Son Excellence Révérende Pasteur Denise Nkurunziza, la Première Dame du Burundi et Représentante de l’Organisation des Premières Dames d’Afrique contre le Sida (OPDAS) au Burundi a dirigé un atelier à l’intention des leaders locaux (Gouverneurs et administrateurs communaux) de la région Centre-Est du Burundi et les acteurs du système de Santé (Médecins directeurs des provinces sanitaires, Médecins Chef de Districts, Médecins Directeurs des hôpitaux).

Comme la veille à Rutana, cet atelier qui a réuni une centaine de participants en provenance des provinces Cankuzo, Gitega, Karusi et Ruyigi a eu lieu ce 22 décembre 2017 à l’Hôtel Tropitel se trouvant au chef-lieu de la Province de Gitega. Le but de l’atelier, comme le dit SE Denise Nkurunziza est de « mobiliser ces administratifs et acteurs du secteur de la Santé publique afin qu’ils s’impliquent davantage dans la Prévention de la Transmission du VIH de la mère à l’enfant (PTME) et dans la prise en charge des enfants (PEC Pédiatrique).

Reprenant ses mots de la veille à Rutana, l’Epouse du Chef de l’Etat a rappelé que « le Burundi a déjà enregistré une avancée significative en matière de PTME même si le chemin reste encore long car des contraintes ne manquent pas, entre autres des difficultés de la mise à échelle de la PTME au Burundi qui sont en partie dues aux barrières socio-culturelles ou liées à la mentalité ». Pour elle, « tout le monde doit se mobiliser afin que le Burundi parvienne à atteindre, d’abord en 2020, ZERO nouvelle infection au VIH, ZERO discrimination pour les personnes infectées » avant d’arriver dix ans plus tard, en 2030, à la réalisation du 90-90-90 qu’elle a décrit en ces termes : « 90% des personnes vivant avec le VIH connaissent leur état sérologique, 90% des personnes conscientes de leur séropositivité reçoivent un traitement antirétroviral, 90% des personnes sous traitement présentant une charge virale indétectable. »

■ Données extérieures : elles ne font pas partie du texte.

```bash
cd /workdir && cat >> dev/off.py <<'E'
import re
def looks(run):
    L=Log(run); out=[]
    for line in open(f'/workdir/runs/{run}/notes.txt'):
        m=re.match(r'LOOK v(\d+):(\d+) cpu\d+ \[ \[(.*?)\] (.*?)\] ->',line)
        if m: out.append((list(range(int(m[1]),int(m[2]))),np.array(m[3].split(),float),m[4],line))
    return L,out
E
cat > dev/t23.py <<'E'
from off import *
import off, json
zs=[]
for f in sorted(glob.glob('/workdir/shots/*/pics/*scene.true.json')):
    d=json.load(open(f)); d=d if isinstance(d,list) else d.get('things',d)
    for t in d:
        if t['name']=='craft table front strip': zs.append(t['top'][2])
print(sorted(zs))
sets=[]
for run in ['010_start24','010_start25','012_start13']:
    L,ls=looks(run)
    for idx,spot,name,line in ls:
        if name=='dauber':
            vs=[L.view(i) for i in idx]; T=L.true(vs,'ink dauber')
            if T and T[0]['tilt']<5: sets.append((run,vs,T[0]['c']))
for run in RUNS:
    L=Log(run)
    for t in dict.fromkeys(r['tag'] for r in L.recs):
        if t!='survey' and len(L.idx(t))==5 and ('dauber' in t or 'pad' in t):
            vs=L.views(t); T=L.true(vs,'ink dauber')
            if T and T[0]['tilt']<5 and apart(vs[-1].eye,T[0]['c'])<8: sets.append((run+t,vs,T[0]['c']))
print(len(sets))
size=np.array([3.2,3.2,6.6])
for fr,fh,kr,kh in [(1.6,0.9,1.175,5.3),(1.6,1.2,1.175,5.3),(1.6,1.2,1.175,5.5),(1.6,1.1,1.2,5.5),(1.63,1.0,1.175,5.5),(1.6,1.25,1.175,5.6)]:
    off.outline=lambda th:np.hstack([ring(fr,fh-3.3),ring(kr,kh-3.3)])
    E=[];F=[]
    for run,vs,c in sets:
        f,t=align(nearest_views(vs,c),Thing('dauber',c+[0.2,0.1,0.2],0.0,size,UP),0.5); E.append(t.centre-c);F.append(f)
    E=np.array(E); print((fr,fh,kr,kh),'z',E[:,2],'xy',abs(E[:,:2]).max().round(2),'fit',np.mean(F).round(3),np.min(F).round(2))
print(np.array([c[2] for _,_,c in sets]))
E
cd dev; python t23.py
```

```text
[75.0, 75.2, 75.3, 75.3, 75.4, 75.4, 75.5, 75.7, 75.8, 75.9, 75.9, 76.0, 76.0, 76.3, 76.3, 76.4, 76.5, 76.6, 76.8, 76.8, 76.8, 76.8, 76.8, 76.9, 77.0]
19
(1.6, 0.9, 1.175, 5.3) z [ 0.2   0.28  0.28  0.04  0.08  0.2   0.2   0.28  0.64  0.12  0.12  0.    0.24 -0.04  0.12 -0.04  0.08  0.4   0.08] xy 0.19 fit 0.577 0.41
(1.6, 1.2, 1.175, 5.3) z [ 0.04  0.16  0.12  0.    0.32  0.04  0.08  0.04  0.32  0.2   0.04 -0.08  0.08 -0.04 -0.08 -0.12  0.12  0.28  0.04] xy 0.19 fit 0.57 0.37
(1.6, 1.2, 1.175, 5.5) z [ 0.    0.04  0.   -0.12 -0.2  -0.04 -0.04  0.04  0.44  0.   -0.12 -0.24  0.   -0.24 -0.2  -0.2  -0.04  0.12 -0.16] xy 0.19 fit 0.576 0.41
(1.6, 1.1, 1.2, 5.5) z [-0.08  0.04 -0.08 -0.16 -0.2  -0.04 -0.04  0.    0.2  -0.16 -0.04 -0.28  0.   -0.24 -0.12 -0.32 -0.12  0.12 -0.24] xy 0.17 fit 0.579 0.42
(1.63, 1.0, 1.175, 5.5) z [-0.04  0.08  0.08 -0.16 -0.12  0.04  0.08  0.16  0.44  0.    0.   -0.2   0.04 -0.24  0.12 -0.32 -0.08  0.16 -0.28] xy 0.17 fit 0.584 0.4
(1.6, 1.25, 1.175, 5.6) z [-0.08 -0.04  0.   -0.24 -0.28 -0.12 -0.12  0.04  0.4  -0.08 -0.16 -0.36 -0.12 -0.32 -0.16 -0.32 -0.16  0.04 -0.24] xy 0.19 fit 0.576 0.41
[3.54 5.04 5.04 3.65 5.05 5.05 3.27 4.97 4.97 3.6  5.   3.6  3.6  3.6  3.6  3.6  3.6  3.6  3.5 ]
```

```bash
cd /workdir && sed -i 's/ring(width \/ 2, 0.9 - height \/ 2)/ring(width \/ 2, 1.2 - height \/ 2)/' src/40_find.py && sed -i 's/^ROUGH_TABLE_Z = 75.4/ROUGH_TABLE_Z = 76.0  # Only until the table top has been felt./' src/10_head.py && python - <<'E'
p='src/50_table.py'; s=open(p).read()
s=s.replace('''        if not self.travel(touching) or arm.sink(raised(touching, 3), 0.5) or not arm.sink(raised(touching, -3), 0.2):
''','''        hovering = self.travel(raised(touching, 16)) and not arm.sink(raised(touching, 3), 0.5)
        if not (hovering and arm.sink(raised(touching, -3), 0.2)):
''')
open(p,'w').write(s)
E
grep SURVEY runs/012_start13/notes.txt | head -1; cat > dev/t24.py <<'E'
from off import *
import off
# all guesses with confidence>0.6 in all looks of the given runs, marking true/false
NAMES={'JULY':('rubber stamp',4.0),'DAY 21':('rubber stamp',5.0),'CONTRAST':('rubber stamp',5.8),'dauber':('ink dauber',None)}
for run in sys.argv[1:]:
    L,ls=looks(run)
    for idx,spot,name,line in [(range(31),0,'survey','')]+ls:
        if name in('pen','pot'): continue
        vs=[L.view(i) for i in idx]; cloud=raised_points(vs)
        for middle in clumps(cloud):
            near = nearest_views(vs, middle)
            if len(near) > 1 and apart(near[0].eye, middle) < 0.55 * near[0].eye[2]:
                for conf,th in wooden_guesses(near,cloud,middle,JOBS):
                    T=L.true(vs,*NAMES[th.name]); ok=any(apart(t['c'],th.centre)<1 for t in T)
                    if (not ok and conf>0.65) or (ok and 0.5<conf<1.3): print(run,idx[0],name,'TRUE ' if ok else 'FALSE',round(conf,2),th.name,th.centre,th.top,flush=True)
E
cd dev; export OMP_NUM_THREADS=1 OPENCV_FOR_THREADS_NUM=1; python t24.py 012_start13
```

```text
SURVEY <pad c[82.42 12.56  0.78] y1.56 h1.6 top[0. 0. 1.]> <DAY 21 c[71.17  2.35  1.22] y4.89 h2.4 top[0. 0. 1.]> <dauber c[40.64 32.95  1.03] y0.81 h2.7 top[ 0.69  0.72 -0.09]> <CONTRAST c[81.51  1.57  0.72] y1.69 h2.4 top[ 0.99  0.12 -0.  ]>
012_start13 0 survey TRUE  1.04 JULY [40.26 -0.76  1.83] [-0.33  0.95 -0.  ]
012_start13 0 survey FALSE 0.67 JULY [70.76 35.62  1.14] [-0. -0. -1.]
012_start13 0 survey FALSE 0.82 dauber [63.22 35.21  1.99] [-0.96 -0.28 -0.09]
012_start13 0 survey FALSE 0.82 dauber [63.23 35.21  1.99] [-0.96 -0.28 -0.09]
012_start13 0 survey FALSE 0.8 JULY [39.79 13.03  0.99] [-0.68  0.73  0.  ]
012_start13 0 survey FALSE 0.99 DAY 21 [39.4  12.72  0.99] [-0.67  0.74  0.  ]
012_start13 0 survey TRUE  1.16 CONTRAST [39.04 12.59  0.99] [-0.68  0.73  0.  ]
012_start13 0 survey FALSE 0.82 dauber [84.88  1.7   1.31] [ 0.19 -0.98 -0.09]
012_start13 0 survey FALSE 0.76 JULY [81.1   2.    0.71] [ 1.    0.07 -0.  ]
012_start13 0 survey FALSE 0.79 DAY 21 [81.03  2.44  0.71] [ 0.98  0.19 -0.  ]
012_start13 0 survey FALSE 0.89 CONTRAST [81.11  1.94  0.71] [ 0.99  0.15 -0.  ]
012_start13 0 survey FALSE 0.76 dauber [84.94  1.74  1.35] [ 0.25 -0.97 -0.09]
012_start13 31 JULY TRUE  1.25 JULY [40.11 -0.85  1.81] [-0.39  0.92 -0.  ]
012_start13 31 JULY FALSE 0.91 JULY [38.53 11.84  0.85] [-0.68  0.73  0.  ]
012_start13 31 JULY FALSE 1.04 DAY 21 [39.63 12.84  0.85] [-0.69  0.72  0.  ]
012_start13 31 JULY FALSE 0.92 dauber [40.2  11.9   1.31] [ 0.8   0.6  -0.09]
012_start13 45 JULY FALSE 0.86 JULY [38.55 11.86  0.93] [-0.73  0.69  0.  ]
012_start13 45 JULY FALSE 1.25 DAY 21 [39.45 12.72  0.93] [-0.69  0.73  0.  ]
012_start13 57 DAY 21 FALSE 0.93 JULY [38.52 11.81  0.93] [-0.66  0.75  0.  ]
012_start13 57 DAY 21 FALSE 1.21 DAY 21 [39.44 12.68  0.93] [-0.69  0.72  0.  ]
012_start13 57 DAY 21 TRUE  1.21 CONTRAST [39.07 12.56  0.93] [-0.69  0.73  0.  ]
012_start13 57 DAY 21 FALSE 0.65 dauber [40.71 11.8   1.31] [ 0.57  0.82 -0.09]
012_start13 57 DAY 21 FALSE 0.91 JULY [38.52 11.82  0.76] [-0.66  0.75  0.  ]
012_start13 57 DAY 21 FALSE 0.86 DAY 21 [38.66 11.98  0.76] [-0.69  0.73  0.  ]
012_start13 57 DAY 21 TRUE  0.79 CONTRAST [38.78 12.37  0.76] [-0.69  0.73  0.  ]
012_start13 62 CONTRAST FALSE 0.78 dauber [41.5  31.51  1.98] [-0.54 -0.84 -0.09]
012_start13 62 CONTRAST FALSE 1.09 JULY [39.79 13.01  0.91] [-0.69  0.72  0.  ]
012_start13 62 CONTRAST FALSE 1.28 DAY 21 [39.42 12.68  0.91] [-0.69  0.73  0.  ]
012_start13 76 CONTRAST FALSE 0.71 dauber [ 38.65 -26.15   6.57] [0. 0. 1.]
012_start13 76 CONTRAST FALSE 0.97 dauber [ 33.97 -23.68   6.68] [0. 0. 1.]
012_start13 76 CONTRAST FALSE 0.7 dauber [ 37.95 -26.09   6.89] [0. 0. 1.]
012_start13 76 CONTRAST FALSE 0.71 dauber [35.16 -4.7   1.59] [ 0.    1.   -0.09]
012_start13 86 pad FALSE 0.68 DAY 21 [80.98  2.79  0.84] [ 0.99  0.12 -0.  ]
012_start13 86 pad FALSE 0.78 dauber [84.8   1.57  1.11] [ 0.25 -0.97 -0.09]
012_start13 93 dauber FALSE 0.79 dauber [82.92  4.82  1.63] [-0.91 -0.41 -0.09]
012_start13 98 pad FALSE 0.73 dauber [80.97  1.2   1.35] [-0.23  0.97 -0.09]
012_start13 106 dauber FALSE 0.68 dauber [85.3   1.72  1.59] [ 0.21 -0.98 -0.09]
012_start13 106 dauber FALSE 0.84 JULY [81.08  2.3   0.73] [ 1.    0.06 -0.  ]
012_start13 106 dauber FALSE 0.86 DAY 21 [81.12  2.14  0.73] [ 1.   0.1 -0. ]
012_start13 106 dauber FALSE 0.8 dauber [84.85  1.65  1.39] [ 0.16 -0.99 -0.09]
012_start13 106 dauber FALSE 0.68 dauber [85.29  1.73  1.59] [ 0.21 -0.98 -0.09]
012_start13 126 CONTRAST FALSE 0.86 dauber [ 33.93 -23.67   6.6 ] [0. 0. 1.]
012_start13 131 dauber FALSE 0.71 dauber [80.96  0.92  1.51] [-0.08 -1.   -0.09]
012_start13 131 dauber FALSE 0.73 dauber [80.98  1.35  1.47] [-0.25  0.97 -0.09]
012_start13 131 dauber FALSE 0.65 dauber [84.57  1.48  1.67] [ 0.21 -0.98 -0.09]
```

Dans le même ordre d’idées, le Directeur Pays de l’ONU-Sida, Ben Wahab Abdul Karim, a, dans son discours de circonstance, émis le souhait que le Burundi soit le premier pays africain qui recevrait la certification dans le cadre de la transmission mère – enfant car « les données montrent bien que moins de 500 enfants naissent par an avec l’infection au VIH ce qui veut dire que moins de 2 enfants naissent infectés par an, ce qui signifie que le Burundi est proche de la certification » a-t-il conclu, saluant par la même occasion les efforts fournis par SE la Première Dame dans la lutte contre le VIH-SIDA et dans la PTME car « cette détermination accélérera ce processus de certification qui, jusqu’à ce jour, n’a été atteint que par 7 pays au monde.

Sur le chapitre des recommandations, la Première Dame du pays a exhorté les administratifs et médecins à prendre les devants en se faisant dépister volontairement, car, a-t-elle souvent répété, « c’est en prêchant par l’exemple qu’on peut facilement sensibiliser la population au dépistage volontaire ». Toutefois, comme la veille à Rutana, certains intervenants ont montré leur penchant au « dépistage soit obligatoire ».

En plus de ces discours consacrés à cet atelier qui s’inscrit dans le cadre des festivités de la célébration de la Journée Mondiale de Lutte contre le Sida, édition 2017, les participants ont aussi eu droit à des présentations dont l’Etat des lieux de la PTME et de la PEC pédiatrique, et un témoignage poignant d’une femme qui a protégé son enfant grâce au programme PTME et PEC Pédiatrique.